Действие фильма происходит в течение одного дня. Молодой и элегантный энкавэдэшник Митя приезжает в усадьбу, где вырос, чтобы обставить арест знатного большевистского комдива Котова, за которым вечером приедет черный воронок. Этот Котов, герой Гражданской войны из простых, попал в интеллигентский дом, женившись на девице, некогда — возлюбленной Мити. Сам Митя не был на даче с ранней юности, считается там без вести пропавшим и теперь прибывает с полулюбовной, полуслужебной миссией, то ли для того, чтобы отомстить элегическому прошлому, то ли для того, чтобы смягчить удар, который нанесет кровавое настоящее. Невнятность мотивировок и самой коллизии — зачем театрально обставлять арест, дело, в общем, сугубо протокольное? — вполне извиняется нарочитой искусственностью конструкции. Неважно — зачем. Важно, что в чеховской усадьбе летом 1936 года собралась вся Россия. Бабушки, дедушки, тетушки, старые девы, гнутая мебель Тоннета, фотографии по стенам, непременный черный рояль, непременное же бельканто, и посреди всего этого — легендарный большевик, ныне обреченный на заклание, и энкавэдэшник из бывших, который это заклание осуществляет.
В «Неоконченной пьесе для механического пианино», очень вольной, но все — таки экранизации Чехова, каждый из героев был знаком чего — то, для русской традиции существенного и даже магистрального. В новой картине таких знаков нет, хотя критики наверняка примутся их выискивать. И то сказать, Ибрагимбеков оставляет для рецензионного сочинительства больший простор, нежели Чехов. «Утомленные солнцем» можно изложить всего в одной фразе: Никита Михалков распался на две платоновские половинки, и одна пришла арестовывать другую.
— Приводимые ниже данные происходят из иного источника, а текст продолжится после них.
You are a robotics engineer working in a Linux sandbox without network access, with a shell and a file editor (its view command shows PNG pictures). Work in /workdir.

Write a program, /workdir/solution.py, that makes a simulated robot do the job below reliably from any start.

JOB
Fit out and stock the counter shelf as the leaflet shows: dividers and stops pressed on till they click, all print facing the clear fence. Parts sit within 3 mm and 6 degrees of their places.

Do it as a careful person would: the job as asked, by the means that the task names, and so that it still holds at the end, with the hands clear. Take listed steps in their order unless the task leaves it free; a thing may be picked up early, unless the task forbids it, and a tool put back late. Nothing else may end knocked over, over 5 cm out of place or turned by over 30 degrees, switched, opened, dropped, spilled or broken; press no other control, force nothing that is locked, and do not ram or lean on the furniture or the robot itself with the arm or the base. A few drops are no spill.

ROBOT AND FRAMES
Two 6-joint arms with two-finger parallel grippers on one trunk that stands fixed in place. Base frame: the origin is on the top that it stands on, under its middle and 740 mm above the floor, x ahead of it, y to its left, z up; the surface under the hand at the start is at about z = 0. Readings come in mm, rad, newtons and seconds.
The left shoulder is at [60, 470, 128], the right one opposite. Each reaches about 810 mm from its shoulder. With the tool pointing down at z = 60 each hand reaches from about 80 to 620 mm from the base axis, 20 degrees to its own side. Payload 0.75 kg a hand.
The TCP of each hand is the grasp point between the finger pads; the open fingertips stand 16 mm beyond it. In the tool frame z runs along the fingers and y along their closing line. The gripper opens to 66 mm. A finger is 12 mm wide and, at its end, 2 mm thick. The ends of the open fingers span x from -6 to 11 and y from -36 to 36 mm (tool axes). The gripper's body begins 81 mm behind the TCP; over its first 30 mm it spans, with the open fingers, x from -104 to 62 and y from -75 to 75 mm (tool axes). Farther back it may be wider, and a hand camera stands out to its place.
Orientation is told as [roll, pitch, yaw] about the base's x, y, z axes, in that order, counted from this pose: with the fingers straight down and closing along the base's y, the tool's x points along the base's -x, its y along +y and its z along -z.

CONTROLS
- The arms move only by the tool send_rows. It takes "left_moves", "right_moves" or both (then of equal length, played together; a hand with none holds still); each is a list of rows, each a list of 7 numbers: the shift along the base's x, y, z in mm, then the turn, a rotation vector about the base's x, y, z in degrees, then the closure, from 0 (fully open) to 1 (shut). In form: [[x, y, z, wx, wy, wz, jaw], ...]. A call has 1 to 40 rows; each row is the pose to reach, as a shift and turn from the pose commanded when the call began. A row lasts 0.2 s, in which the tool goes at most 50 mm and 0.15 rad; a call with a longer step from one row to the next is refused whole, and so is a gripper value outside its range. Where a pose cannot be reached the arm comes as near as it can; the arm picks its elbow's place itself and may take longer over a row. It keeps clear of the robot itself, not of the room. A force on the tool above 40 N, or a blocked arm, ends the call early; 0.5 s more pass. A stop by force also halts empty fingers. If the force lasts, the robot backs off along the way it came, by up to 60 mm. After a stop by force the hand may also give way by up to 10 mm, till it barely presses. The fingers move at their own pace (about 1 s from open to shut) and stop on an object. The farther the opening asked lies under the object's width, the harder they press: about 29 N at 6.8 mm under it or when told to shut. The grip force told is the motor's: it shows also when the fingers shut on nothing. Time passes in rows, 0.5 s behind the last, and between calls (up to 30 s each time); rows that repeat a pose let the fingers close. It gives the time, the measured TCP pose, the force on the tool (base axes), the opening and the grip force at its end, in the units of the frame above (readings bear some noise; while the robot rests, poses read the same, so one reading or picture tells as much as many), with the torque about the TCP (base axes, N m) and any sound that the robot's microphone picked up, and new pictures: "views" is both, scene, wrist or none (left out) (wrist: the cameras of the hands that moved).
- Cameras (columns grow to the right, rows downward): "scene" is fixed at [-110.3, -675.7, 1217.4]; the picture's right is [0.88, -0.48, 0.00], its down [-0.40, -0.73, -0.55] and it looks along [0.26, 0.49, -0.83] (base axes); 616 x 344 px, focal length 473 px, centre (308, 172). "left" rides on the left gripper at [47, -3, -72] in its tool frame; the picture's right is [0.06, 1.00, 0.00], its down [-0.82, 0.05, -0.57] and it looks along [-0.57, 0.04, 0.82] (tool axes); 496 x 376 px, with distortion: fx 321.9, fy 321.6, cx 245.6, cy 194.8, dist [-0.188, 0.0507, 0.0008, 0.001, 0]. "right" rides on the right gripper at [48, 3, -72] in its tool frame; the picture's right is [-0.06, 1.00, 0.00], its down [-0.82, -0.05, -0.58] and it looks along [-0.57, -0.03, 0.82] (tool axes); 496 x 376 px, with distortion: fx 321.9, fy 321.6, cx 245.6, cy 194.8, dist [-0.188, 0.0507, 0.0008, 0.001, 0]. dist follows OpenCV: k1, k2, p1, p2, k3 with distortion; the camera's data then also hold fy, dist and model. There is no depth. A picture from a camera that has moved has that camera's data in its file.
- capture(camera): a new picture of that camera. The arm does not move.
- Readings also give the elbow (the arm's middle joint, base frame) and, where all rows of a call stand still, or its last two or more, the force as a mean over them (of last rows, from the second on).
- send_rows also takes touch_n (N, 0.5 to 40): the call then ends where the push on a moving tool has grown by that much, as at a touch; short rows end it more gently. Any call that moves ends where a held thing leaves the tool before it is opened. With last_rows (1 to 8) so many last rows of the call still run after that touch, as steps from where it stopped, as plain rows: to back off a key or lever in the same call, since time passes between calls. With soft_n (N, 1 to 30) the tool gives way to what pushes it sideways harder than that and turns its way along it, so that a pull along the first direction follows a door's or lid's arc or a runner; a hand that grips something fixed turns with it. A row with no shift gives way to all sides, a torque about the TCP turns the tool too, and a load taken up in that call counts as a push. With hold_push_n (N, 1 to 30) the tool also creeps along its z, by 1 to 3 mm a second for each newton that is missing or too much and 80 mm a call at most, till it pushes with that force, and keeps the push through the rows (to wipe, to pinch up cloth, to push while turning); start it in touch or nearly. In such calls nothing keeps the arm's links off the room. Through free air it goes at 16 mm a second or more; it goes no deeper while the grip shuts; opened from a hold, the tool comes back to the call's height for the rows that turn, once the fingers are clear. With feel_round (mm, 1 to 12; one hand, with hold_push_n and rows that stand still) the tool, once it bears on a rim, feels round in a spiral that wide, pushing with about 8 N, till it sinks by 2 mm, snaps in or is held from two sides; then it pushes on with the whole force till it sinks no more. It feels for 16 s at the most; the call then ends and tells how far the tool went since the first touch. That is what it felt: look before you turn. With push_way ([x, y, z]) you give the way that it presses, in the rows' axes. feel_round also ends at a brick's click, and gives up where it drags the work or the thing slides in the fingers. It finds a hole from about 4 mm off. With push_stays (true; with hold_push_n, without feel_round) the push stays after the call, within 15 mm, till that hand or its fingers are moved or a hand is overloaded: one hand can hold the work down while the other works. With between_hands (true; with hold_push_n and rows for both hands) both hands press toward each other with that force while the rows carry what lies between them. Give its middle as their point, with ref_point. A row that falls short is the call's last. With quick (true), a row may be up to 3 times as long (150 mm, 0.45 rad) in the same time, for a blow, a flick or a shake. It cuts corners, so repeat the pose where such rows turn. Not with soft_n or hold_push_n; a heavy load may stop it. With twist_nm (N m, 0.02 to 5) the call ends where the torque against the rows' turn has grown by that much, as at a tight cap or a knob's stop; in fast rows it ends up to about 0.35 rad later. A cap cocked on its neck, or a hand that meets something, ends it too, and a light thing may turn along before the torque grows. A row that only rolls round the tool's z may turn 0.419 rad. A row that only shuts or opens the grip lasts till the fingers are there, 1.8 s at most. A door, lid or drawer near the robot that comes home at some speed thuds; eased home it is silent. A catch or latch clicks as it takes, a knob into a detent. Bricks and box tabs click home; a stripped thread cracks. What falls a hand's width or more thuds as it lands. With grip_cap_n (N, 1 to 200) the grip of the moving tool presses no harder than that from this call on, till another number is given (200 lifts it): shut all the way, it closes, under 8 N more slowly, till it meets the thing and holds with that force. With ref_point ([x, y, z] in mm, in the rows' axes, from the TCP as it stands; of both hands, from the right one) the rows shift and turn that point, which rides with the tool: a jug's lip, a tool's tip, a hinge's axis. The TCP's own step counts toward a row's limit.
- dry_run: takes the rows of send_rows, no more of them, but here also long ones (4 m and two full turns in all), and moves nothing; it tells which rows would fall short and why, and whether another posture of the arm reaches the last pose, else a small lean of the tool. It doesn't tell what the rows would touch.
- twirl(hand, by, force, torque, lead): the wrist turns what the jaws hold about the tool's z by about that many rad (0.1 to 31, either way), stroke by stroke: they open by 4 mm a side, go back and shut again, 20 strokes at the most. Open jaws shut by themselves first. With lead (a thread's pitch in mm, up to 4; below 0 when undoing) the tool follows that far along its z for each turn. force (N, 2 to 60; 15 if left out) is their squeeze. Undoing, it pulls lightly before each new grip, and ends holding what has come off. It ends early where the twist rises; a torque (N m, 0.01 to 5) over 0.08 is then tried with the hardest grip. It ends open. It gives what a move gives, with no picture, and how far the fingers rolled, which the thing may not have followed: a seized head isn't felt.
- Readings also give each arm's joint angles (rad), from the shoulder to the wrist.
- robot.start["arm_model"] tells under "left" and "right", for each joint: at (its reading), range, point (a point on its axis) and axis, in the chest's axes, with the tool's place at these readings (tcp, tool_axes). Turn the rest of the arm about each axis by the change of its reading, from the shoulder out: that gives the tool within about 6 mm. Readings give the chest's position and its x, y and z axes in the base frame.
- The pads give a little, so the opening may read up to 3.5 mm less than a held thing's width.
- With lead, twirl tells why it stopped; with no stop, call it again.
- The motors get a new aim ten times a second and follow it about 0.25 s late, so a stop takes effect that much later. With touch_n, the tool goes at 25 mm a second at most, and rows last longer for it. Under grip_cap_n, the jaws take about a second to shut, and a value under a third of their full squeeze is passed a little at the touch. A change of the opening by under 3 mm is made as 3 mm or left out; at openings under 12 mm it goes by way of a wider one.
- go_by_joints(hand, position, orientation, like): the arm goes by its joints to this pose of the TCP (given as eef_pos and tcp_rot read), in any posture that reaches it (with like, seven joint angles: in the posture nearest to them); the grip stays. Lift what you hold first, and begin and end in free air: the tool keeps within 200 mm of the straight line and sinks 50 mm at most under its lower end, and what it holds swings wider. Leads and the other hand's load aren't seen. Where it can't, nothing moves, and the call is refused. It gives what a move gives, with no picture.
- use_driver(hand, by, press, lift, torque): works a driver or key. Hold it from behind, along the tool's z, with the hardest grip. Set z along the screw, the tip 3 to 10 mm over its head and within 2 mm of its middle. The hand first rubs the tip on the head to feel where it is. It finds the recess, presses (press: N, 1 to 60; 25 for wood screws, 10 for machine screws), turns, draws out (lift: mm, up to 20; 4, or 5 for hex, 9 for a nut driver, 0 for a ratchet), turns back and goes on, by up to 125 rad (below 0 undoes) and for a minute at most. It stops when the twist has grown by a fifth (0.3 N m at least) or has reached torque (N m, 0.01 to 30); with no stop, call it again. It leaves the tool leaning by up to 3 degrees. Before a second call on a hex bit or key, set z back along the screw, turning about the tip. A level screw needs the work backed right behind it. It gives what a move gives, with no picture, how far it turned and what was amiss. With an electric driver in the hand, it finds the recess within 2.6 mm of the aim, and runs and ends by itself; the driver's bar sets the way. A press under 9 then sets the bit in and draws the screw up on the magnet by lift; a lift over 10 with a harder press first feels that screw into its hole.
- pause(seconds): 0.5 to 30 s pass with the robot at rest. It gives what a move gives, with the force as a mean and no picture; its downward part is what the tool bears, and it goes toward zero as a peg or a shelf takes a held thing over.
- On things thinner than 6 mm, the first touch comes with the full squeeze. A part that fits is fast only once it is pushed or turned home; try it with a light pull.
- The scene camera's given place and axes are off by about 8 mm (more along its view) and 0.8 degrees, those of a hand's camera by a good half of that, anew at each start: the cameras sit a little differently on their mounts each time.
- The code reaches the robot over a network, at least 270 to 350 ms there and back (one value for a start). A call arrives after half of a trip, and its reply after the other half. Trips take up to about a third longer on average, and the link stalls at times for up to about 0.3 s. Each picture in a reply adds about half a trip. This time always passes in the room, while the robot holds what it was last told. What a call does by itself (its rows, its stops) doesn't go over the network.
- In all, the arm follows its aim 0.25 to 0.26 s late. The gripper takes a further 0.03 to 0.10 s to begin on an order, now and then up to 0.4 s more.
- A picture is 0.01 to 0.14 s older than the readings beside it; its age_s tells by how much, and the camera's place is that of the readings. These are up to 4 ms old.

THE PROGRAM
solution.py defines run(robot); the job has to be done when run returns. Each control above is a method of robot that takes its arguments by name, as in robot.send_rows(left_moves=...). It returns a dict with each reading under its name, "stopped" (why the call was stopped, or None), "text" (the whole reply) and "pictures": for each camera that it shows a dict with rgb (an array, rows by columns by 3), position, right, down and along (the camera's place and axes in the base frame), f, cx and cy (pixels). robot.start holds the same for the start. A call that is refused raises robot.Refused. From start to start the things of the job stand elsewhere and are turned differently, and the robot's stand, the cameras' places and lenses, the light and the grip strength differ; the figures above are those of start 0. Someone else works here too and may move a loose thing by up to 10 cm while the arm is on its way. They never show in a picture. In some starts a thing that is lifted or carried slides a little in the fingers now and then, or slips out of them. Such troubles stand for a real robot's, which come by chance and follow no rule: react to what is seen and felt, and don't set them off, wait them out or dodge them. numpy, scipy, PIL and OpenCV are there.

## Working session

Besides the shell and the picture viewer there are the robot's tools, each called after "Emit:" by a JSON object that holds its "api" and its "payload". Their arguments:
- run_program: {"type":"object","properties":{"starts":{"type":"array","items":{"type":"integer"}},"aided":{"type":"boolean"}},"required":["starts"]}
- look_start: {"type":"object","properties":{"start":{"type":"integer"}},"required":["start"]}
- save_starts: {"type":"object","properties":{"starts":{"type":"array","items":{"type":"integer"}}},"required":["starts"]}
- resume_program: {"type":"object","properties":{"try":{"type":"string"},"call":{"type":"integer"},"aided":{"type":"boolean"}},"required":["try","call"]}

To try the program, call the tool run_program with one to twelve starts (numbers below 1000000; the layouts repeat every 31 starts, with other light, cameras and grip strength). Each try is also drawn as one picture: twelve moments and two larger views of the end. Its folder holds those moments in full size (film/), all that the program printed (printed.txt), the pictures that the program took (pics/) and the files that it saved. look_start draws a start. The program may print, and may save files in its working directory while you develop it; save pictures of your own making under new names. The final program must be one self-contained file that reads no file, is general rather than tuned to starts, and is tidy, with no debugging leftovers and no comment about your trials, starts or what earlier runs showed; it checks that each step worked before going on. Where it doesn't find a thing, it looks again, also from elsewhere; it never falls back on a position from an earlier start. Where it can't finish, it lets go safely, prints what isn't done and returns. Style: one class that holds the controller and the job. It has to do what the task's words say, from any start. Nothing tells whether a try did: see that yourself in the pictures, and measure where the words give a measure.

С виду брутальный, а душой женственный большевик, жесткий, но истеричный дворянин — энкавэдэшник, оба — сентиментальны и мечтательны, оба время от времени впадают в буффонаду. Один характер на двоих, знак непонятно чего. Михалков играет в фильме комдива, а был бы пятнадцатью годами моложе — наверняка сыграл бы Митю.
Эта взаимозаменяемость путает любое внятное высказывание, не то что эпохальное. На все тридцатые годы, на весь «Вишневый сад», на всю Россию нашелся один герой, и тот слеплен Михалковым с Никиты Михалкова. «Глупые» русские вопросы, неизбежные в данном случае, остаются без ответа. Где палач, где жертва? Кто виноват — комдив, всю жизнь положивший на уничтожение того миропорядка, на котором покоилась дворянская дача, или ее обитатели со своими вялыми человеческими компромиссами, или, наконец, Митя с компромиссами вполне нечеловеческими? Любой ответ возможен, невозможны — все вместе, как получается в фильме Михалкова, который взялся за образцово глобальную тему, дабы сказать, что его лирический герой неотразим во всех видах и ипостасях.
Все остальное в фильме хорошо, даже отлично. Отлично играет Михалков, отлично играет Меньшиков. Отлично подобраны все без исключения типажи, отлично разыграно действие. Отличны мизансцены, особенно самые сложные, многофигурные. С настоящим полифоническим мастер — ством режиссер ведет партии дюжины персонажей, ни разу не сбиваясь. Такого умения в современном российском кинематографе нет ни у кого. Михалков знает это и беспрестанно демонстрирует все, на что способен, и каждый раз как бы спрашивает: «Я ль на свете всех милее, всех румяней и белее?» Ты.
Милость к падшим и суд Линча
Ноябрь 1995
«Человек — слон» — быть может, самая тонкая и мастерски сделанная картина, действие которой разворачивается в викторианской Англии — казалось бы, весьма далека от злобы дня. Однако она стала воплощением «политической корректности» — правил поведения, сейчас повсеместно принятых в Америке.
Несмотря на то, что политическая корректность распространена в Европе меньше, чем в Америке, и совсем уж не встречается в России, отечественные mass — media последнее время почему — то вступили с ней в решительный бой. Причем самой воинственной оказалась эстетствующая общественность — многочисленные фанаты «Твин Пикс», пишущие в газетах, — хотя именно для них суд Линча должен быть особенно значим.
Все российские борцы с политкорректностью описывают ее с помощью одной и той же, видимо, очень смешной шутки: «Политическая корректность — это две лесбиянки, одна черная, другая без ноги, которые, опекая глухонемого ребенка и дюжину кошек, днем ходят в вегетарианскую столовую, а вечерами читают поэзию женщин Востока». Сострив таким образом, матерые остроумцы тут же делаются величавыми и патетически восклицают, что культ меньшинств, воцарившийся на Западе, привел к унижению большинства, что попрано само понятие нормы, что изгоем сделался здоровый белый гетеросексуальный мужчина с университетским дипломом и что все это — фашизм.